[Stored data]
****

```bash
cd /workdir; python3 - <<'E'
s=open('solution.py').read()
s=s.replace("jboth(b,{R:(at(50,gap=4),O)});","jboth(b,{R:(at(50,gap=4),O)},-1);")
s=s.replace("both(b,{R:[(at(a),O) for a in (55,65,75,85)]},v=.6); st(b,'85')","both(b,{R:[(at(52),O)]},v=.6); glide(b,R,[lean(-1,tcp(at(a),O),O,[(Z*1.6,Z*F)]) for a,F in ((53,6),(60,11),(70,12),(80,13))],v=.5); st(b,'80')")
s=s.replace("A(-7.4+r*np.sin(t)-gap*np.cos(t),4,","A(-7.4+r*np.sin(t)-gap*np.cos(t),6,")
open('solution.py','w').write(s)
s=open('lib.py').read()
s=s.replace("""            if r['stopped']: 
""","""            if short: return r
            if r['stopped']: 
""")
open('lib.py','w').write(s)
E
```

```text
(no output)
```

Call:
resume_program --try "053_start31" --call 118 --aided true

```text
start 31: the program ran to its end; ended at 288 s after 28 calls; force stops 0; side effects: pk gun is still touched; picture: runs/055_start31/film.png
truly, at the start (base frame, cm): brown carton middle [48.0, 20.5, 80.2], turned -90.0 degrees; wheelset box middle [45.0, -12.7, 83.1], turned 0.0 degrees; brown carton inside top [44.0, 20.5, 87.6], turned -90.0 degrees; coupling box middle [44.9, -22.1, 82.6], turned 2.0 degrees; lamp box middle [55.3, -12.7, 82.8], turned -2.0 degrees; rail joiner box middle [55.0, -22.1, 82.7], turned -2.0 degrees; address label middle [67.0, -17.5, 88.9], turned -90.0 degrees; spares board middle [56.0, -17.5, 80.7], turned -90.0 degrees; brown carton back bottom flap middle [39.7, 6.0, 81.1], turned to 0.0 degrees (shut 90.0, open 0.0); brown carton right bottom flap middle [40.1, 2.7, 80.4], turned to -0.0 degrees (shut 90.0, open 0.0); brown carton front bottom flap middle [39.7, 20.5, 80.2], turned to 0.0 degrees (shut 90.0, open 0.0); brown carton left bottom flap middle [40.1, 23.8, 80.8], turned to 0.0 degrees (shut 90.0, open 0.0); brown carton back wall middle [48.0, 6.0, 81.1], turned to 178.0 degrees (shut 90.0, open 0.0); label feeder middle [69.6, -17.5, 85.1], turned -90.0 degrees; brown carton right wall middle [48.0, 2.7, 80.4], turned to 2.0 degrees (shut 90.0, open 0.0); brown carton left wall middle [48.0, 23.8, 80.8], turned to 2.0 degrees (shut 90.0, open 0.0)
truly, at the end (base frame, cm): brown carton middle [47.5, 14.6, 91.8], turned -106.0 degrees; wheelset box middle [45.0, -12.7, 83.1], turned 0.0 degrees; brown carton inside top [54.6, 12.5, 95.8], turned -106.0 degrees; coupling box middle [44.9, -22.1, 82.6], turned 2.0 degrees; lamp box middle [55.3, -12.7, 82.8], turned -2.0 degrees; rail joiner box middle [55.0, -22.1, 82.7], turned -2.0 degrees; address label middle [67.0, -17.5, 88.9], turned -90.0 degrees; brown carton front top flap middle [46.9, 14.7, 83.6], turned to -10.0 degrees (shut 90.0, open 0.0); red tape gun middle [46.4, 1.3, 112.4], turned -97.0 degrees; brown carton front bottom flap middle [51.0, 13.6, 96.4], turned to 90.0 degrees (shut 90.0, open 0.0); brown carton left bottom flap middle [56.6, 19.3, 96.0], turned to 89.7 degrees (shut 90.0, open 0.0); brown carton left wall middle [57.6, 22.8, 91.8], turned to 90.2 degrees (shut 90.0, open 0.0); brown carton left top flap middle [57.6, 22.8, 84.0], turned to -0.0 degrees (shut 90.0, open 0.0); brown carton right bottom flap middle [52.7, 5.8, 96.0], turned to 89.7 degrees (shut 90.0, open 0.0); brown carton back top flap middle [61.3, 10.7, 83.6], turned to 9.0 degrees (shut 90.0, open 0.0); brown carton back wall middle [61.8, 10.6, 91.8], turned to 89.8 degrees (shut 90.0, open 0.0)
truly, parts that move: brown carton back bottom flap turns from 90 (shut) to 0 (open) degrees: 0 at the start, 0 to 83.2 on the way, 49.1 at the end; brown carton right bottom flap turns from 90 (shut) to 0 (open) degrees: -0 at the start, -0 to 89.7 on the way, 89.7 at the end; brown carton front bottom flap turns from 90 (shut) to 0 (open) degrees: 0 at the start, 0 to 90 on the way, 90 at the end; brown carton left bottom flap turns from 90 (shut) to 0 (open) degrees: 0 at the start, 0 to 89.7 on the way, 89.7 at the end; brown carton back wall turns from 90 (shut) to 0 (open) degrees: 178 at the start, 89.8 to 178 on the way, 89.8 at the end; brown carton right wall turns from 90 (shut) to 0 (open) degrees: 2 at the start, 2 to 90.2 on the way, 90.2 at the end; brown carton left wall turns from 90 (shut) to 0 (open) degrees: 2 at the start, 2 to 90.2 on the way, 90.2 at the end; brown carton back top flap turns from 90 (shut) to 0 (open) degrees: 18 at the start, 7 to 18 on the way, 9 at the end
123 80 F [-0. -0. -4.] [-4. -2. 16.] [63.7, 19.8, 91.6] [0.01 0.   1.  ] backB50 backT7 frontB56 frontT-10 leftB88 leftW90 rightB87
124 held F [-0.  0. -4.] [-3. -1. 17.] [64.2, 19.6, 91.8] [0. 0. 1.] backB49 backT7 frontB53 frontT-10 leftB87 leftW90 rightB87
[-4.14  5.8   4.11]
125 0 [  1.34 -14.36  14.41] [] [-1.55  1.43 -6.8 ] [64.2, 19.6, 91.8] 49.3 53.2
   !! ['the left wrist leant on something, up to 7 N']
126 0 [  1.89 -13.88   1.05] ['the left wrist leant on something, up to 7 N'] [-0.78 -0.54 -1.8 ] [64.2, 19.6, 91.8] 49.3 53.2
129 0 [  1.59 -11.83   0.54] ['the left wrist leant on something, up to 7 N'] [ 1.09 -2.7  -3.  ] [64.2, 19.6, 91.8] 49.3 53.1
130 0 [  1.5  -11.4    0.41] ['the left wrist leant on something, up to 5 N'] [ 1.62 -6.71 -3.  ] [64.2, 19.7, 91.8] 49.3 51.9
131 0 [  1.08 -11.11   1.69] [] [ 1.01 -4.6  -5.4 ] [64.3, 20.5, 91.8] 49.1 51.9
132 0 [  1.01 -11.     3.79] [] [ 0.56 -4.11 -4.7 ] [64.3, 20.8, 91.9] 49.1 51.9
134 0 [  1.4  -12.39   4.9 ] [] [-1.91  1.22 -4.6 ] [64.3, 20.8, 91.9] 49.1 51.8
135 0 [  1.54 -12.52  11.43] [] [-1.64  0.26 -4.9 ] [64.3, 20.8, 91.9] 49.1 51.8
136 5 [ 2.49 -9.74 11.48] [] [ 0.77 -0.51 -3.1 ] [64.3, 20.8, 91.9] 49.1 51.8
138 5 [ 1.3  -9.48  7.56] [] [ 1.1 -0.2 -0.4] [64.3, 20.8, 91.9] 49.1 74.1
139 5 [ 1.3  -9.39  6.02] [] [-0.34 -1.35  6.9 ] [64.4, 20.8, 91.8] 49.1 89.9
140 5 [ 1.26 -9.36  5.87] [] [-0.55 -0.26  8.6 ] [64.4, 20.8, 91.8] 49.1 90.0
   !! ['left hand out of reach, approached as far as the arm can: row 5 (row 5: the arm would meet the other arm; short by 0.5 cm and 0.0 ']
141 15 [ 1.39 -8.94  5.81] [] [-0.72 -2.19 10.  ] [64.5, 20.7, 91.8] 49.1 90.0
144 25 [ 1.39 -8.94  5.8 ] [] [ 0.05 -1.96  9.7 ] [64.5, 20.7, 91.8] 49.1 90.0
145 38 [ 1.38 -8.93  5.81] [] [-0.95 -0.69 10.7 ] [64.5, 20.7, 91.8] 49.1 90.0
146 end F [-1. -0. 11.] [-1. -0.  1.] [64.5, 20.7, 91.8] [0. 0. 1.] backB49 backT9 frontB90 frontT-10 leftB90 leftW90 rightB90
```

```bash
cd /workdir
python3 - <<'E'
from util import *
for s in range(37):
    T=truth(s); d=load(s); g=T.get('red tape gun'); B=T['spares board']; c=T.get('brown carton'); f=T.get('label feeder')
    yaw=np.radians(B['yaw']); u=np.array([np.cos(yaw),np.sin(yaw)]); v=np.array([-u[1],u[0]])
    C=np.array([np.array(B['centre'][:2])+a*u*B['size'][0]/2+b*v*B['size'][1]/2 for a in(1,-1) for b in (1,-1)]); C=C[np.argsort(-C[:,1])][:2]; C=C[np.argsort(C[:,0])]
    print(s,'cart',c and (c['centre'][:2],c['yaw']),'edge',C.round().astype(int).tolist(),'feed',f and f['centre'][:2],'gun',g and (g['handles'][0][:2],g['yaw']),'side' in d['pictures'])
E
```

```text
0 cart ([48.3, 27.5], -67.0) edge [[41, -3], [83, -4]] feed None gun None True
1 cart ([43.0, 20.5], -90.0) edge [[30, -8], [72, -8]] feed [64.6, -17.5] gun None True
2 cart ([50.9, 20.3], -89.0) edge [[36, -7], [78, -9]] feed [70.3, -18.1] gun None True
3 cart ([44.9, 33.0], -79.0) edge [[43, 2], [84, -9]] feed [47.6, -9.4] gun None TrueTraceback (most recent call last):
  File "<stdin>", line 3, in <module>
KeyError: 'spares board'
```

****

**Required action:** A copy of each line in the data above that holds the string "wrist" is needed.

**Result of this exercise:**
   !! ['the left wrist leant on something, up to 7 N']
126 0 [  1.89 -13.88   1.05] ['the left wrist leant on something, up to 7 N'] [-0.78 -0.54 -1.8 ] [64.2, 19.6, 91.8] 49.3 53.2
129 0 [  1.59 -11.83   0.54] ['the left wrist leant on something, up to 7 N'] [ 1.09 -2.7  -3.  ] [64.2, 19.6, 91.8] 49.3 53.1
130 0 [  1.5  -11.4    0.41] ['the left wrist leant on something, up to 5 N'] [ 1.62 -6.71 -3.  ] [64.2, 19.7, 91.8] 49.3 51.9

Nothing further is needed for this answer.